La cinquième thématique regroupe ce qui tend à diminuer les délais prévus initialement pour la mise en oeuvre de dispositions complexes ou coûteuses. L'exemple le plus flagrant concerne l'interdiction des produits phytosanitaires, dont personne ne conteste la nécessité. Mais comment raccourcir le délai de 2020 à 2016 sans peser excessivement sur les collectivités les plus fragiles ? Il faut mettre le curseur au bon niveau : faut-il modifier le calendrier ? Faut-il le différencier selon la taille de la collectivité ?
La sixième thématique regroupe ce qui a pour effet de brouiller la compréhension des compétences des collectivités. Nous sortons à peine des débats autour du projet de loi portant nouvelle organisation territoriale de la République, et l'on vient déjà ajouter des compétences par le biais de ce texte ! C'est notamment le cas pour tout ce qui concerne les réseaux de chaleur ou de froid : relèvent-ils des communes, des EPCI, des métropoles ? Nous mettons l'accent sur la nécessité de clarifier les compétences.
Le même débat vaut pour les schémas.

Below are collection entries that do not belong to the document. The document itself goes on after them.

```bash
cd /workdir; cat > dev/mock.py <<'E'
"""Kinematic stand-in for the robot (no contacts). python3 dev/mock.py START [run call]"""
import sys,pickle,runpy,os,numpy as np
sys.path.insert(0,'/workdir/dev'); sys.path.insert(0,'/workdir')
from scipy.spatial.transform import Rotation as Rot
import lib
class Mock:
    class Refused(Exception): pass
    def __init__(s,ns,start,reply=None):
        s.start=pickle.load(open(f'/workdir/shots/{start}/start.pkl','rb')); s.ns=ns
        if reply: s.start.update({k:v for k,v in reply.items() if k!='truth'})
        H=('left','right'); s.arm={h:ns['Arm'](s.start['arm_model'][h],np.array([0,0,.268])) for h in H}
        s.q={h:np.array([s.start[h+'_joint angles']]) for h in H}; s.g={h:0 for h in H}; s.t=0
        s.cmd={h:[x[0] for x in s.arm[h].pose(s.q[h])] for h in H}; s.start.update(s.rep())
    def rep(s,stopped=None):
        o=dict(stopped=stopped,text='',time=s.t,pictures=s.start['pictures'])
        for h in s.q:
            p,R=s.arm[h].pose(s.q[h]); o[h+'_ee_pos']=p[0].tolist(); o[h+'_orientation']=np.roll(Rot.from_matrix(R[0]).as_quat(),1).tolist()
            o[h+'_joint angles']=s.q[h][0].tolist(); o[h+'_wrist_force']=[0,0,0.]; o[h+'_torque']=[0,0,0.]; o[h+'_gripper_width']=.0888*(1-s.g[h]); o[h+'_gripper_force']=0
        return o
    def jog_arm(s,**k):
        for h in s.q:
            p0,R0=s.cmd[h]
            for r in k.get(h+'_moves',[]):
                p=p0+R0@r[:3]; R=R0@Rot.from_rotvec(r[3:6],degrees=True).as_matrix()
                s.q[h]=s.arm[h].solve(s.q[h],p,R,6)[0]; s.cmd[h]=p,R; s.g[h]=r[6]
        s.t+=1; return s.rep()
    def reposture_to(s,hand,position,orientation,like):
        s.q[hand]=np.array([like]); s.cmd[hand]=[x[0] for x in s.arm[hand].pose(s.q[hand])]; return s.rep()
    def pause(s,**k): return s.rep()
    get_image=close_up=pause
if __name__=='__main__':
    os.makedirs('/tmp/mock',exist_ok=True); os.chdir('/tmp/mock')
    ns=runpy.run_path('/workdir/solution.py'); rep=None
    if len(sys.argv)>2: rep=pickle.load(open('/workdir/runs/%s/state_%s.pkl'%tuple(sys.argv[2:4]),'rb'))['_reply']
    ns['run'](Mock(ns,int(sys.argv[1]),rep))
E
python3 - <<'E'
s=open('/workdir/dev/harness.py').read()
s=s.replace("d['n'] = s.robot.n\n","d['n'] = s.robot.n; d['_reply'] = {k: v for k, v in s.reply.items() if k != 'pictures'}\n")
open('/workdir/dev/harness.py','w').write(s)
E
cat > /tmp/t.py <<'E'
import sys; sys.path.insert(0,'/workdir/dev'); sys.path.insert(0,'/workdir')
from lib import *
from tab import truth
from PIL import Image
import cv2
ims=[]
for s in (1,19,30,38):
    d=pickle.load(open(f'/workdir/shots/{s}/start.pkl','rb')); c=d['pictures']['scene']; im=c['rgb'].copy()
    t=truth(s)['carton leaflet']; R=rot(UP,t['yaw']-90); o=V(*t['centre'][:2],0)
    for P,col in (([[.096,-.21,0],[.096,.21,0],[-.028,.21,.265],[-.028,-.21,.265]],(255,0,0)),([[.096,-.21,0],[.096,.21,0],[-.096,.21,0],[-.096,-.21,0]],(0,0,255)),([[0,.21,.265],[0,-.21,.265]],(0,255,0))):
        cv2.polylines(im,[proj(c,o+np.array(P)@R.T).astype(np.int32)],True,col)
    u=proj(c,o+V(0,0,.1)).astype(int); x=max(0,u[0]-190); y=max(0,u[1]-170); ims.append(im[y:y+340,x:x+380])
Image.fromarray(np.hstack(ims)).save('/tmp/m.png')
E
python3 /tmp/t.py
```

Certains sont nécessaires, d'autres moins. Nous évoquons dans notre rapport le schéma régional de biomasse, prévu à l'article 22 bis A, mais nos remarques sont déjà satisfaites par le texte issu des travaux des commissions.
Je ne vous présente pas en détail le contenu de nos amendements, nous aurons l'occasion d'y revenir la semaine prochaine. Nous souhaitions simplement expliciter notre approche. On ne remet pas en cause le contenu, mais le spectre des obligations pour les collectivités. Sur le terrain, les élus nous ont beaucoup parlé du Grenelle de l'environnement et des normes qui en découlent, comme de la loi sur l'eau. Aujourd'hui, nous souhaitons simplement vous alerter sur les risques liés à l'introduction d'une complexité supplémentaire par le biais de ce texte.